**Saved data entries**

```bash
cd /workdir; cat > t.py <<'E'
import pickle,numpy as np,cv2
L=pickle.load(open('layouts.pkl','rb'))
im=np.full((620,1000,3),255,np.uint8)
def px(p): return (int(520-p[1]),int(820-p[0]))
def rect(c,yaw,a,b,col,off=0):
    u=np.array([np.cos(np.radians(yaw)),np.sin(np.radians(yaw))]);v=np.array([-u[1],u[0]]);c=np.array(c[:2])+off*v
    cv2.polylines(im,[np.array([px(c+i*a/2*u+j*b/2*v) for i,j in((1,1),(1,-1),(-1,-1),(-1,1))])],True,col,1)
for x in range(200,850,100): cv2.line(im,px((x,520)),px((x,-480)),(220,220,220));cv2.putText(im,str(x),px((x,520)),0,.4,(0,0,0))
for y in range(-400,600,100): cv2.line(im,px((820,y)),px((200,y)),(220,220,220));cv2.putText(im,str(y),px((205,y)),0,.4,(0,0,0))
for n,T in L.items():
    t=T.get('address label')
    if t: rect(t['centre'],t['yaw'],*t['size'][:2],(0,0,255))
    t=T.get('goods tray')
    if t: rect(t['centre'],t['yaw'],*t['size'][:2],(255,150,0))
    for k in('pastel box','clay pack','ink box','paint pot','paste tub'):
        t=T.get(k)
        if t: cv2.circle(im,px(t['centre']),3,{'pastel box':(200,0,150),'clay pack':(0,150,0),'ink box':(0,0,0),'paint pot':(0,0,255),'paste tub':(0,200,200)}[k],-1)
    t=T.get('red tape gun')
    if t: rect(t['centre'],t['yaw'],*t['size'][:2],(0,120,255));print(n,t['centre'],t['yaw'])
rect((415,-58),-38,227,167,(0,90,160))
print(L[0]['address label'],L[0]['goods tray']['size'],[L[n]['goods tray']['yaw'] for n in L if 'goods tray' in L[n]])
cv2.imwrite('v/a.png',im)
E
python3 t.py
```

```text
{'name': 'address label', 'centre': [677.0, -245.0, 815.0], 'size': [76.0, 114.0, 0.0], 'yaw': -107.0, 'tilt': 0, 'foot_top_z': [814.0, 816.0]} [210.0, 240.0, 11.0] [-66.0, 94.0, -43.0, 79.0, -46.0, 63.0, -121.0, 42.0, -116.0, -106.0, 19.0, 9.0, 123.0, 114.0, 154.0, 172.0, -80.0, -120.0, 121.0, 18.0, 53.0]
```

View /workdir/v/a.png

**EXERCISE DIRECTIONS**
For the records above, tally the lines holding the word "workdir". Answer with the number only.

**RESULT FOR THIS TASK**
2